One reason chemistry may seem hard to understand (or appreciate) is because it deals with atoms and molecules—objects indescribably small and hard to visualize.
Chemistry also comes with its own vocabulary, and many of the terms used in chemistry can be confusing.
I like to think of myself as a science ambassador, and my mission is to help people of all ages understand (and learn to love) science. To that end, I’m answering some common questions I’ve been asked about different science topics.
Today, I will tackle some chemistry terms that often lead to confusion as I explain the differences between atoms, elements, ions, molecules, and compounds.
What is the difference between an atom and an element?
Atoms are the basic building blocks of matter.
Atoms are the building blocks that all matter is made of.
So what is matter?
Matter is anything that has mass and takes up space (has volume).
You are likely most familiar with the 3 states of matter: solids, liquids, and gases, but there are other states of matter as well (including plasma, Bose-Einstein condensates, and non-Newtonian fluids)
Look around you: all that you see (other than energy) is matter. Your chair, your pet, your beverage and its container, and even the air you’re breathing is matter. And atoms are the building blocks of all matter.
You’ve likely seen a diagram of an atom represented as in the picture on the left. This is actually not the most accurate representation of what an atom looks like, but it serves my purpose here. Atoms are made up of smaller particles called protons, neutrons, and electrons.
Protons and neutrons are located in the center–or nucleus–of an atom, while electrons are in constant motion outside of the atom’s nucleus.
An element is a type of atom
An element is a type of atom. To date, we know of 118 different elements, and these are what we see depicted on the modern periodic table. In other words, there are 118 different types of atoms in the universe.
So every block you see on the periodic table represents a different element, and each element is a different type of atom.
Hydrogen is the 1st element on the periodic table. Hydrogen atoms* have 1 proton and 1 electron. Oxygen is the 8th element on the periodic table. Oxygen atoms have 8 protons, 8 neutrons, and 8 electrons.
One fact that I love shocking my chemistry students with: of the 118 elements on the periodic table, only 94 are found in nature. Where did the other 24 elements come from?
They were created in the lab! Isn’t that incredible?
How did they do it? You can learn more here:
What is the difference between an atom and an ion?
This is another great question!
Atoms are made up of 3 subatomic particles: protons, neutrons, and electrons.
Two of the subatomic particles carry an electric charge. Each proton is positively-charged, while each electron is negatively-charged.
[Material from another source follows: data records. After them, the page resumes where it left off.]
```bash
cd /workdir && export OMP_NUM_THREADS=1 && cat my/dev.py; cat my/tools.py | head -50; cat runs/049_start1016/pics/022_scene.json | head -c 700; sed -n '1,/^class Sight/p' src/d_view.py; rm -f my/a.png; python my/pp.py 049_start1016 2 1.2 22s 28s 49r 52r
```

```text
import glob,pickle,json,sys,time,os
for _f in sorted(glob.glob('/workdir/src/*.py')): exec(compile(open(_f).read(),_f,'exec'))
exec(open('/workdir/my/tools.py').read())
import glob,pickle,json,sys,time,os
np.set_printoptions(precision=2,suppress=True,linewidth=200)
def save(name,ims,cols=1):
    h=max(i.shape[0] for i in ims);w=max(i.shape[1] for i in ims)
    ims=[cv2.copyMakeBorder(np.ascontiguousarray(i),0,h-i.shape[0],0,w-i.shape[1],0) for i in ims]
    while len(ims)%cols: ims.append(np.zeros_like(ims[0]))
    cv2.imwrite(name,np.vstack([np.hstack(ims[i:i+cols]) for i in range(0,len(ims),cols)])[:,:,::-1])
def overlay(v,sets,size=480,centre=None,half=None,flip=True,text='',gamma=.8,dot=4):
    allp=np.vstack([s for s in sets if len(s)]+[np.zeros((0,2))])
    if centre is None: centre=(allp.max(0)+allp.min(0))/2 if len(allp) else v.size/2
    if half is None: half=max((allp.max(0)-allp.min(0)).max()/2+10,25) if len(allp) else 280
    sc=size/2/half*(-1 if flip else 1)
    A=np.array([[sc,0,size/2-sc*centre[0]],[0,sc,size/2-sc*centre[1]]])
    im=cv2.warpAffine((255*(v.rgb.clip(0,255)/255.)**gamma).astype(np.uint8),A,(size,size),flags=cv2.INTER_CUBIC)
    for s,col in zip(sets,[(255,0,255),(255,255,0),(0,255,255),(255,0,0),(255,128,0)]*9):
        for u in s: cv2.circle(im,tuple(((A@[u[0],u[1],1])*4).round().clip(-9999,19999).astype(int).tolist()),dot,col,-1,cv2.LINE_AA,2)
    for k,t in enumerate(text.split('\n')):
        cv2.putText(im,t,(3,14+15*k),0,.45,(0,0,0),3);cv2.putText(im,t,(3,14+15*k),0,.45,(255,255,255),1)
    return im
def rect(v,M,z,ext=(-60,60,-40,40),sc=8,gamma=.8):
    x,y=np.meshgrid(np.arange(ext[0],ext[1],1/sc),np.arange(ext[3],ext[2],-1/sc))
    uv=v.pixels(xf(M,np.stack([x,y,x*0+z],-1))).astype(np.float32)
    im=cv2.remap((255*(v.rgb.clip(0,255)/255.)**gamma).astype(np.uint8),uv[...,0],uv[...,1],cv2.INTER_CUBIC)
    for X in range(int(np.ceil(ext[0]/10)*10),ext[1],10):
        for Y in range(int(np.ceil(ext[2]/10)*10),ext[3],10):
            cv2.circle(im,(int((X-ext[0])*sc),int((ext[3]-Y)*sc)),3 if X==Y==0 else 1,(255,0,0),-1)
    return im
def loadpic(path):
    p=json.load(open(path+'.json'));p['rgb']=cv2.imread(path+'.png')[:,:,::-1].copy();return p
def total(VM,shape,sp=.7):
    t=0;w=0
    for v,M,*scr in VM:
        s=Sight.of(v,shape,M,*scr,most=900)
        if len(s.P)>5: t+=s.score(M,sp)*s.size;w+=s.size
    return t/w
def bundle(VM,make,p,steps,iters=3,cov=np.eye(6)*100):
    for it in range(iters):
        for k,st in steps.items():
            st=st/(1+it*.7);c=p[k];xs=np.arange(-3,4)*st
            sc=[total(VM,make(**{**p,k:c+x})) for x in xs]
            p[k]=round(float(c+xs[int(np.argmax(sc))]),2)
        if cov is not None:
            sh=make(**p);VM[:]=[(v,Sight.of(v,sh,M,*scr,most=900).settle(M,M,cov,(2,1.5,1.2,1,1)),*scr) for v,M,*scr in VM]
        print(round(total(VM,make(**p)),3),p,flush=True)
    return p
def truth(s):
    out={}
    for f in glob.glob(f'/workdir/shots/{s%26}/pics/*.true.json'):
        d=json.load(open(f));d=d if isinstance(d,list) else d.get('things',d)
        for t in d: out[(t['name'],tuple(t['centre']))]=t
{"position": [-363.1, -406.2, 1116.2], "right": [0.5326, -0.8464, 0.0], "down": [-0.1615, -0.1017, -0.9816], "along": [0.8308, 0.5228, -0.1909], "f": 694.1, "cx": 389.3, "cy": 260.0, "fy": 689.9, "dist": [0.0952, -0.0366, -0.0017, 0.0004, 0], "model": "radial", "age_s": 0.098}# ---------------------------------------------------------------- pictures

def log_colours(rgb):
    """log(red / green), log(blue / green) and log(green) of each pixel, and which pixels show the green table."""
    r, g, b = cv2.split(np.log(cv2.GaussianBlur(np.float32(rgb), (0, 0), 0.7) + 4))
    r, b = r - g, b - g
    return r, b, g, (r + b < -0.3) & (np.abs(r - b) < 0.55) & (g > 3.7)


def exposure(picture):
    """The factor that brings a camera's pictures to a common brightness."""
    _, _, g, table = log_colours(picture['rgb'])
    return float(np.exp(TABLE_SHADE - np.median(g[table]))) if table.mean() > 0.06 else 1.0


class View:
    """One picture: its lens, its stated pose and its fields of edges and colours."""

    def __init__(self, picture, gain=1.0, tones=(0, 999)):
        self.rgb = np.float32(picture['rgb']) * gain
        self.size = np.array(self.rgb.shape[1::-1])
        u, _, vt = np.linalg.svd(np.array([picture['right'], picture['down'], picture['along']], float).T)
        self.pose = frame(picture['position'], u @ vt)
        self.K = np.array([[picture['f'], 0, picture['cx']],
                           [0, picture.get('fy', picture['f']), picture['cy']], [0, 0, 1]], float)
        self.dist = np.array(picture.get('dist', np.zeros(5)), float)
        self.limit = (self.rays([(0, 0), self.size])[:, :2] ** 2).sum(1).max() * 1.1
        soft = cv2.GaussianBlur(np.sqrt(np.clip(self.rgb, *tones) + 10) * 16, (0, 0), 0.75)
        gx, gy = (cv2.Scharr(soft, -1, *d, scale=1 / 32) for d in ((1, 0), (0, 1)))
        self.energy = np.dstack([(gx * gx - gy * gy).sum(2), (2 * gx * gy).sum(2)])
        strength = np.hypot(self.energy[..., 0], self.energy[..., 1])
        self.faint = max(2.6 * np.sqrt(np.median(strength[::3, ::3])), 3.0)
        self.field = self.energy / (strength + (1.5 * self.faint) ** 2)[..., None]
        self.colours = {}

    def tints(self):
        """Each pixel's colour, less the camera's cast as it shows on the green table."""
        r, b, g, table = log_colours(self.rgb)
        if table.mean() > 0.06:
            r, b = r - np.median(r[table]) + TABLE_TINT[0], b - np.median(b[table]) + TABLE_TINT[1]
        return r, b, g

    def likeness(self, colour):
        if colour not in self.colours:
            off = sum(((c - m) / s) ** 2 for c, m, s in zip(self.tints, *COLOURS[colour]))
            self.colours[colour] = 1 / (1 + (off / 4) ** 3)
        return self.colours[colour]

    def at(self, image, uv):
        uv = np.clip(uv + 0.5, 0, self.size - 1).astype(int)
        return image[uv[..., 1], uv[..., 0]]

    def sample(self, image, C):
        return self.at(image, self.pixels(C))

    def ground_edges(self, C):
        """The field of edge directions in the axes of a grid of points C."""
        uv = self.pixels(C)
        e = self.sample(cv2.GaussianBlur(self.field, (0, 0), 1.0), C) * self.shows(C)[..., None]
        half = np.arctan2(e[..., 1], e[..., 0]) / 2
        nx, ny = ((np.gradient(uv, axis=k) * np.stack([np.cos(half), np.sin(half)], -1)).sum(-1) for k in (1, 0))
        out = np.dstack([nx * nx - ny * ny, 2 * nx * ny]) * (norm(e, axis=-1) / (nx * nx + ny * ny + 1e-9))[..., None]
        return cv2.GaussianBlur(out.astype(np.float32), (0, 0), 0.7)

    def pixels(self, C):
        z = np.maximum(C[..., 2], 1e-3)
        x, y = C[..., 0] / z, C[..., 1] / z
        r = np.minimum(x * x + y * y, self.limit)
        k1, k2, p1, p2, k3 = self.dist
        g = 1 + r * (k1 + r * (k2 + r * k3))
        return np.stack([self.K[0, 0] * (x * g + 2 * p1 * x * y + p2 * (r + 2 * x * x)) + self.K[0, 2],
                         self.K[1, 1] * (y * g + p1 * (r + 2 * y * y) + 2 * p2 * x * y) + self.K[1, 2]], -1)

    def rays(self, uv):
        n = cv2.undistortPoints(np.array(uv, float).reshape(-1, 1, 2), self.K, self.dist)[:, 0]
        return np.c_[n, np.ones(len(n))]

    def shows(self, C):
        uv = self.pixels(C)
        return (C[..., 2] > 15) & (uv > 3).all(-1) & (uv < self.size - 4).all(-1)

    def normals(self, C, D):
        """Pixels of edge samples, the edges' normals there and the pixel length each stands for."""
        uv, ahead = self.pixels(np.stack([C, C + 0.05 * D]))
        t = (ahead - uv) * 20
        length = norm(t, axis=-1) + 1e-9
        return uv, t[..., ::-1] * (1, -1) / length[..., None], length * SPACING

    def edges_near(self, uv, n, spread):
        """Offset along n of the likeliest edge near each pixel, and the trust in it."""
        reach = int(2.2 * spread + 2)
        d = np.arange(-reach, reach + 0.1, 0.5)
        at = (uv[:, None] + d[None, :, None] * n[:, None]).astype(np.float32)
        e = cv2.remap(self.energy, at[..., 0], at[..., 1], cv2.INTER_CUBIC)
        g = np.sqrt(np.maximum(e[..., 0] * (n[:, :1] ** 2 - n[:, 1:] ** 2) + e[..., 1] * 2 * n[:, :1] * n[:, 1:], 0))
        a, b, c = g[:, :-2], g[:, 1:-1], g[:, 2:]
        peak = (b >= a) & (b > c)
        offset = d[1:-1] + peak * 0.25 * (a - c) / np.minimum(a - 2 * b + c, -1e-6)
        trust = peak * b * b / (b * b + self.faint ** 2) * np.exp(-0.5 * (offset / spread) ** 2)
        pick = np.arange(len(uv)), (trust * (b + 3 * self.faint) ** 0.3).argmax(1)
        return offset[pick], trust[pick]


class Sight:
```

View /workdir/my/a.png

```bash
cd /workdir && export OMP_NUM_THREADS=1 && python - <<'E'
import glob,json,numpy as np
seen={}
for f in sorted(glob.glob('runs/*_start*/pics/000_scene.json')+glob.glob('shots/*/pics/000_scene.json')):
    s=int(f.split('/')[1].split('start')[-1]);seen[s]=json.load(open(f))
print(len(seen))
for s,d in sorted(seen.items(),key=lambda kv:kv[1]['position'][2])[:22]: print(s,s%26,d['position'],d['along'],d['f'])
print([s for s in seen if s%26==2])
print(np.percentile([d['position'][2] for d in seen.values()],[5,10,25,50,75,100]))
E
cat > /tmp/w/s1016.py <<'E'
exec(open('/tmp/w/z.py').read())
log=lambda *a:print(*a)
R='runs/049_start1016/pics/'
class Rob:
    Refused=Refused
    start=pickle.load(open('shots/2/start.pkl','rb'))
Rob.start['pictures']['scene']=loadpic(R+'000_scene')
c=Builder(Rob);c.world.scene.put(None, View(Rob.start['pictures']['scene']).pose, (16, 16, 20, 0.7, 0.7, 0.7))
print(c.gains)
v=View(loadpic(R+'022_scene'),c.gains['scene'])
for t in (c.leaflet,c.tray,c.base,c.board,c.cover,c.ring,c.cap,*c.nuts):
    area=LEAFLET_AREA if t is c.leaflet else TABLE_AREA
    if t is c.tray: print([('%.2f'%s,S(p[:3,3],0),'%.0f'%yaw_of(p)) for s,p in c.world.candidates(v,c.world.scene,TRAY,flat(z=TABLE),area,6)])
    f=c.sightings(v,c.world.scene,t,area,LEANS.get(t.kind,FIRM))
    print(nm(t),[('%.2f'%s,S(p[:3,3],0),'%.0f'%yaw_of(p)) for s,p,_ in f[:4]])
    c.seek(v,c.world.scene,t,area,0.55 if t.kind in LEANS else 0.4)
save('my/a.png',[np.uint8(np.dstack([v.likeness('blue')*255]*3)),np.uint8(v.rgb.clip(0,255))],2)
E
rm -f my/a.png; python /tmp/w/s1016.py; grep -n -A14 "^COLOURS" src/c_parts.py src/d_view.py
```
Even though atoms are made up of charged particles, an atom as a whole carries no net charge. How is that possible?
In a neutral atom, the number of positively-charged protons and negatively-charged electrons is the same. A lithium atom has 3 protons contributing a charge of +3, but it also has 3 electrons contributing a charge of -3. The positive and negative charges cancel each other out.
So what is an ion? An ion is an atom that has gained a net charge.
Why?
Because it has either gained or lost electrons.
You see, while protons and neutrons are fixed within an atom, electrons are free to move. They can move both within an atom as well as from one atom to another. (The ability of electrons to move from atom to atom is the basis of electricity).
When an atom loses one or more electrons, it loses the negative charges associated with those electrons. Consequently, an atom that has lost electrons will have more positive charges than negative charges, since it will have more positively-charged protons than it has negatively-charged electrons. We see this happen often with metallic elements.
When an atom gains one or more electrons, it gains a net negative charge since it has more negatively-charged electrons than it has positively-charged protons. This happens commonly with atoms of nonmetal elements.
Positively-charged ions are called cations and negatively-charged ions are called anions. A special type of chemical bond called an ionic bond often forms between a cation and an anion. Ionic bonds are formed by the opposite electrical charges of the positively-charged cation and the negatively-charged anion.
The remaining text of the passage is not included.